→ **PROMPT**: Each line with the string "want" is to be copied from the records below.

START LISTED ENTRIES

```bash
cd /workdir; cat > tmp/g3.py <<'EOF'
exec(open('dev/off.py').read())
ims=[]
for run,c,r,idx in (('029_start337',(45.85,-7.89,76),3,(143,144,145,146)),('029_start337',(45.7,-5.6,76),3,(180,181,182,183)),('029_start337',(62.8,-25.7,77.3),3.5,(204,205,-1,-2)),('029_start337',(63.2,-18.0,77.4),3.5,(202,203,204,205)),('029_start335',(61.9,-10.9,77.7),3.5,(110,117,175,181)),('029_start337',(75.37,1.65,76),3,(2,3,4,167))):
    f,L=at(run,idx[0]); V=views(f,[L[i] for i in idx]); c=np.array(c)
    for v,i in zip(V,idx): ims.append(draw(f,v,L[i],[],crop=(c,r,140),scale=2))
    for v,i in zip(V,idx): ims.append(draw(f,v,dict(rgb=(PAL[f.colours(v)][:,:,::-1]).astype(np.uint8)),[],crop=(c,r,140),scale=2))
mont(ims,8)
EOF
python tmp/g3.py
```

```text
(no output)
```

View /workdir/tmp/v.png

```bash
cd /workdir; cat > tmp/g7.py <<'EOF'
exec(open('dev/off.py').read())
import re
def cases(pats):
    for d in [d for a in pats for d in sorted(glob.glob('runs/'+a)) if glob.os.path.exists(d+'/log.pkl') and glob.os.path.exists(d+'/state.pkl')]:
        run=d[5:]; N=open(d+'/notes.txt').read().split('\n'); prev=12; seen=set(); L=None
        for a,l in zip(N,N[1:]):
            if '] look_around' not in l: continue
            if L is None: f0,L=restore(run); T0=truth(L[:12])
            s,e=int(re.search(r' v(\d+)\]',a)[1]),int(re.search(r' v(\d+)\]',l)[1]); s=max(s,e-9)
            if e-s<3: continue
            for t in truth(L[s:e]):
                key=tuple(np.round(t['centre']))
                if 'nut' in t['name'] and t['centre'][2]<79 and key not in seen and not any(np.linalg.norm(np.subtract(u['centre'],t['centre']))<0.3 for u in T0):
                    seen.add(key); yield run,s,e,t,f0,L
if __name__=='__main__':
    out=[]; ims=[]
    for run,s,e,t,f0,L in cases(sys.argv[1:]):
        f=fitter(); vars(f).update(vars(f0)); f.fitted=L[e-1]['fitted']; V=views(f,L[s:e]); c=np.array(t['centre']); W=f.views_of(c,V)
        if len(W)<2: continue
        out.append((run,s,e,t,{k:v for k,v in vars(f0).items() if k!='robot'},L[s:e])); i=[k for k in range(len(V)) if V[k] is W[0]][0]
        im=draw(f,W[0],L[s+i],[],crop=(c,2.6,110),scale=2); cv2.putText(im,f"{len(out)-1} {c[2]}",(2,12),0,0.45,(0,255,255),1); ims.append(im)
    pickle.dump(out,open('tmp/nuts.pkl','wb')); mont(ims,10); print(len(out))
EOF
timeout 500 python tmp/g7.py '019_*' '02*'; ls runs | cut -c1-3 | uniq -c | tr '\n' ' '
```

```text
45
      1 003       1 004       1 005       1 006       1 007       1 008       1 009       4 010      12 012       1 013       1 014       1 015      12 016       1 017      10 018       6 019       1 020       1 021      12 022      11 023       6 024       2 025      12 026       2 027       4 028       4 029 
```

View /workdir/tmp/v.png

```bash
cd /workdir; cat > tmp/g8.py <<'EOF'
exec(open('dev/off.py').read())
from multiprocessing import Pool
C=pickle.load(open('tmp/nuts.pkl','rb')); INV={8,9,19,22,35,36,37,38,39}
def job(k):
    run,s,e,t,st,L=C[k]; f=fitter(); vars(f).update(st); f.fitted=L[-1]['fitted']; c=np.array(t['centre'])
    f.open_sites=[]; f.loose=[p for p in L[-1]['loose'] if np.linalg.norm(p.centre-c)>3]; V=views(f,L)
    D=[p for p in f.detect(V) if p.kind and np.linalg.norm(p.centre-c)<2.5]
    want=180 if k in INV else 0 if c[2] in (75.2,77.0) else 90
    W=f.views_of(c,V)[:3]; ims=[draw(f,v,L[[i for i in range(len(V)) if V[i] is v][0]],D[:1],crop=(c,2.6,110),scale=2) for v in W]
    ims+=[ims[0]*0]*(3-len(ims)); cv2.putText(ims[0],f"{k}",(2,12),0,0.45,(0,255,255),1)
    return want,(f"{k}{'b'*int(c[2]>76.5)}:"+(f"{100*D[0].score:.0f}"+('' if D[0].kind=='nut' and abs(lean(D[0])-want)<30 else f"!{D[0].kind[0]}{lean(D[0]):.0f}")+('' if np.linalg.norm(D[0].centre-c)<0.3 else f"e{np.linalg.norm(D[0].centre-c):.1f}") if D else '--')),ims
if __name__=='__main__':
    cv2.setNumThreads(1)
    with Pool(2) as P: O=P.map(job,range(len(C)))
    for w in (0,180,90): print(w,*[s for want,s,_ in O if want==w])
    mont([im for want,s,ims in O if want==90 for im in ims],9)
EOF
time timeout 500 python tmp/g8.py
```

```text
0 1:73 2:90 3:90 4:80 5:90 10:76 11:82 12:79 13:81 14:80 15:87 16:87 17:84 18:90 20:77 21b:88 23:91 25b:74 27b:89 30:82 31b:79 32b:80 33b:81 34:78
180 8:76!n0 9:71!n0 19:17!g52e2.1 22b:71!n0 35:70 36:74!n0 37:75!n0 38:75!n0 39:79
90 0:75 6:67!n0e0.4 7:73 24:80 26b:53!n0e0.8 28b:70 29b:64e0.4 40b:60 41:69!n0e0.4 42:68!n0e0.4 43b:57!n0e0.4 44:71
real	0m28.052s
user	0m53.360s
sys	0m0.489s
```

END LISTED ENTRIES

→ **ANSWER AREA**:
    want=180 if k in INV else 0 if c[2] in (75.2,77.0) else 90
    return want,(f"{k}{'b'*int(c[2]>76.5)}:"+(f"{100*D[0].score:.0f}"+('' if D[0].kind=='nut' and abs(lean(D[0])-want)<30 else f"!{D[0].kind[0]}{lean(D[0]):.0f}")+('' if np.linalg.norm(D[0].centre-c)<0.3 else f"e{np.linalg.norm(D[0].centre-c):.1f}") if D else '--')),ims
    for w in (0,180,90): print(w,*[s for want,s,_ in O if want==w])
    mont([im for want,s,ims in O if want==90 for im in ims],9)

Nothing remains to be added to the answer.